The Crime Studio
Steve Aylett (Four Walls Eight Windows) $14.95

Steve Aylett's prose messes with the reader's mind, on many levels. Clichés are absurdly literalized. Similes and metonymies turn themselves inside out. Seemingly flat statements of fact burst into cascades of mind-boggling associations. Parodies of hard-boiled-detective prose turn commonplace assumptions on their heads. Strange premises ("more murders are committed at 92 degrees Fahrenheit than at any other temperature") lead inexorably to ultra-violent conclusions.

All this makes Aylett's novel The Crime Studio read like the The Stranger's "Police Beat" column on acid.

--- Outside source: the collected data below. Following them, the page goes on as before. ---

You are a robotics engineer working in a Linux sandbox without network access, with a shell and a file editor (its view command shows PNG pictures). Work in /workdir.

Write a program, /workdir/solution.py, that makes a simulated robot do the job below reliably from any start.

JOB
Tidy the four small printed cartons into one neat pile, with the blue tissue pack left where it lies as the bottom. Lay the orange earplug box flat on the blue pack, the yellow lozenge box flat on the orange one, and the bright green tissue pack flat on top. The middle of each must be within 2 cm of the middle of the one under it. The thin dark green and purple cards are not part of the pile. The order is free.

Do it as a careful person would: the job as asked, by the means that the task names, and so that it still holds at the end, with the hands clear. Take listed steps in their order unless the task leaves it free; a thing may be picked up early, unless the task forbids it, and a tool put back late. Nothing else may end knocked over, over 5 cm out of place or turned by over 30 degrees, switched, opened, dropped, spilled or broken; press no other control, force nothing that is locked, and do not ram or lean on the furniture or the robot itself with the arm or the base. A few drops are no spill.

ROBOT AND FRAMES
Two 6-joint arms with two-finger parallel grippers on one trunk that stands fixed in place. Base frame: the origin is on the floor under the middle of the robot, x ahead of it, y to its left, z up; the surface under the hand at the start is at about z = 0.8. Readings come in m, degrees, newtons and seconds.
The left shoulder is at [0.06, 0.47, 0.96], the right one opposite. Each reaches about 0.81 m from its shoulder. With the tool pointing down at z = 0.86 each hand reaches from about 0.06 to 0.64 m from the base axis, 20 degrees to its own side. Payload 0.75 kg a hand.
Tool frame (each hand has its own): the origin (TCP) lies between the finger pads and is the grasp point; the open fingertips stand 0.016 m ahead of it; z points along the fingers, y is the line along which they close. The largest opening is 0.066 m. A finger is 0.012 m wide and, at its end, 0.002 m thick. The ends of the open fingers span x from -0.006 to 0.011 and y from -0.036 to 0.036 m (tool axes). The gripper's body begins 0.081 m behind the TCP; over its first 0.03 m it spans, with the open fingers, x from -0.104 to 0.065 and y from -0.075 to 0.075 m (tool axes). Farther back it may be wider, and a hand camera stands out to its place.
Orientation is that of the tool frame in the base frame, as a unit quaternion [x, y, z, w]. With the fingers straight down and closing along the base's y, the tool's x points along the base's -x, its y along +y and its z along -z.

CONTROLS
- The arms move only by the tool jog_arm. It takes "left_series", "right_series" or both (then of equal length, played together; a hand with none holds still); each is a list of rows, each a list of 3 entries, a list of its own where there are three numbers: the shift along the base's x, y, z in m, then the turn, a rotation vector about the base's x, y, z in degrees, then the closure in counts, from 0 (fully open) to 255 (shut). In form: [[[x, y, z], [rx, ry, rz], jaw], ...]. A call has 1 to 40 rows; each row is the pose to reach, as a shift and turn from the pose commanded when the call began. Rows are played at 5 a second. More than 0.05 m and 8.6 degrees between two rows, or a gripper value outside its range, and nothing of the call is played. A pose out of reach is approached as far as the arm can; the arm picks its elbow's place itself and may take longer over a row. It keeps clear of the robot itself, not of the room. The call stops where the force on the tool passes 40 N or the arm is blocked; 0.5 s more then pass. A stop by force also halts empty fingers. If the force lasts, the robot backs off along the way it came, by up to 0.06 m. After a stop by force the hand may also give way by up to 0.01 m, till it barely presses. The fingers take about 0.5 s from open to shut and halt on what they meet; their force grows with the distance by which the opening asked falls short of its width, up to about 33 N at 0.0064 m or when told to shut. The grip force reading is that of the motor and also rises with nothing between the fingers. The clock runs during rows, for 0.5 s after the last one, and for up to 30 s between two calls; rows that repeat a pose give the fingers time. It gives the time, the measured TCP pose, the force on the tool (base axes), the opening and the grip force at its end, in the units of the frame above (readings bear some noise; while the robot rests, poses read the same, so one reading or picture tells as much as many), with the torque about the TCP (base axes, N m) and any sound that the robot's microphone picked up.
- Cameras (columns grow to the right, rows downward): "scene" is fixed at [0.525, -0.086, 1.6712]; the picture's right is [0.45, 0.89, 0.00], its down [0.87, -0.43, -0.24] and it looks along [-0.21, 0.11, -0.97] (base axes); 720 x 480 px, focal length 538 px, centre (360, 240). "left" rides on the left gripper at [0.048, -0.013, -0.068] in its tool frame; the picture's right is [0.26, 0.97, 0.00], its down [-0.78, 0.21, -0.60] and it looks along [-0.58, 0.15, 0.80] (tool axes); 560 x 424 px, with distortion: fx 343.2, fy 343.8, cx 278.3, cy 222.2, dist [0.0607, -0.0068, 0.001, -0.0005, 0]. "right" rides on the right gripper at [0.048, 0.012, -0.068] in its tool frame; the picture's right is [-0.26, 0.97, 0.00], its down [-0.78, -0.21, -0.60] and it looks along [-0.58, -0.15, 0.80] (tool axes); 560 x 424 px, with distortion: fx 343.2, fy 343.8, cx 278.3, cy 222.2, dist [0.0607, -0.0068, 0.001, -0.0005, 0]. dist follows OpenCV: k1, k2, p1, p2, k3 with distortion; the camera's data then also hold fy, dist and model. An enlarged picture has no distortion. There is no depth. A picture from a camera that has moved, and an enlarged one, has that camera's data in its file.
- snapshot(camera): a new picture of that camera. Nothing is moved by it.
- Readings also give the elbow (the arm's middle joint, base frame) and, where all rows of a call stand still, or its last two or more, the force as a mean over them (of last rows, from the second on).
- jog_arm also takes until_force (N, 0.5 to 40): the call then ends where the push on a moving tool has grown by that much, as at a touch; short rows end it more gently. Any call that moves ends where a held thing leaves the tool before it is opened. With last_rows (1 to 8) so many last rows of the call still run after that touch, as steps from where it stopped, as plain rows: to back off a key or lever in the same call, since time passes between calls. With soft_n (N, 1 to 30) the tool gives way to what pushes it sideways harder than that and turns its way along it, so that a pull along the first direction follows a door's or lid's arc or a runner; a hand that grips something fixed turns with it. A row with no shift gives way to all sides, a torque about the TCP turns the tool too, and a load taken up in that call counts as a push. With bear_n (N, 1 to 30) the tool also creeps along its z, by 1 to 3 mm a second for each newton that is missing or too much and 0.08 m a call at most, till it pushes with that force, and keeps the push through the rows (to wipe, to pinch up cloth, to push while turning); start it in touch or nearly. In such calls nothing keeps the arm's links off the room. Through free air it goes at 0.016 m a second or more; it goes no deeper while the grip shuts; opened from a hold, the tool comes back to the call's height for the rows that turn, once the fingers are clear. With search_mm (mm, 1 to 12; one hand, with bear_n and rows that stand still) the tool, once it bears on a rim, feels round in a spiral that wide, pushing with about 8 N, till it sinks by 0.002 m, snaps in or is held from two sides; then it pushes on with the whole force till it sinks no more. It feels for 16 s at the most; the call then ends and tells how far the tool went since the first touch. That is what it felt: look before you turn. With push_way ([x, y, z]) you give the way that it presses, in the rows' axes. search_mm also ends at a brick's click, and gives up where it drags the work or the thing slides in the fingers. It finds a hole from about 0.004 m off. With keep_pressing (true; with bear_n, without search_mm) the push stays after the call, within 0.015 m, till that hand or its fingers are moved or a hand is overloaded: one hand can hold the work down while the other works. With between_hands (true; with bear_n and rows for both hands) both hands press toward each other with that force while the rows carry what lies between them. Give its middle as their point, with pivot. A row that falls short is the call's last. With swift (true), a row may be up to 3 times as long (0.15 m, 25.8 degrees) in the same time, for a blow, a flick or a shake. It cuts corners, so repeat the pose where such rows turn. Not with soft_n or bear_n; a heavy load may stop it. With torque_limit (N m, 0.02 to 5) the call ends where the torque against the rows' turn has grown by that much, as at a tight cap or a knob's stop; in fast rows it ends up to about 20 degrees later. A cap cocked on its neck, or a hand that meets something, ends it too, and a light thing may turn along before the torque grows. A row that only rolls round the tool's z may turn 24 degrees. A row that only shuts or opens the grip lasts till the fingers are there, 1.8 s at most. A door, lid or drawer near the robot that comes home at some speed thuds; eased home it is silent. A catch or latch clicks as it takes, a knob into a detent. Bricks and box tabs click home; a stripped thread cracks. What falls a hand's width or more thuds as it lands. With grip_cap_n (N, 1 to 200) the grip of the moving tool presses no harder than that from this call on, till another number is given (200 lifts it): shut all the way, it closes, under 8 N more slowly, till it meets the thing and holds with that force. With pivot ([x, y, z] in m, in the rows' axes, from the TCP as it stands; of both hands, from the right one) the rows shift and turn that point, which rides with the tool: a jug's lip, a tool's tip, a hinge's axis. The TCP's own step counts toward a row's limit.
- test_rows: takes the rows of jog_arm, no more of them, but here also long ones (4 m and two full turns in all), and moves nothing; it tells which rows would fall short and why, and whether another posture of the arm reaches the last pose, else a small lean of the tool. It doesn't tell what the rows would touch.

The book's content perfectly matches its style. The novel is basically a series of deadpan comic vignettes of bizarre crimes. It's the first of three books by Aylett to be set in Beerlight, an American city of the future whose entire economy seems to be based upon burglaries, assassinations, and random bursts of gunfire.

In the course of The Crime Studio, we meet such characters as Brute Parker, proprietor of the city's all-night gun store, who is as likely as not to kill you with whatever weapon you are trying to buy from him; Billy Panacea, "burglar extraordinaire," who commits his crimes more for aesthetic impact than financial gain; Harpoon Specter, con man and shyster lawyer, who wreaks havoc with his twisted pleas in court; and Henry Blince, the fat chief of police, whose ingenious theories, devised to frame innocent people, always involve food found at the scene of the crime, and are foiled only by his inveterate habit of unwittingly eating all the evidence.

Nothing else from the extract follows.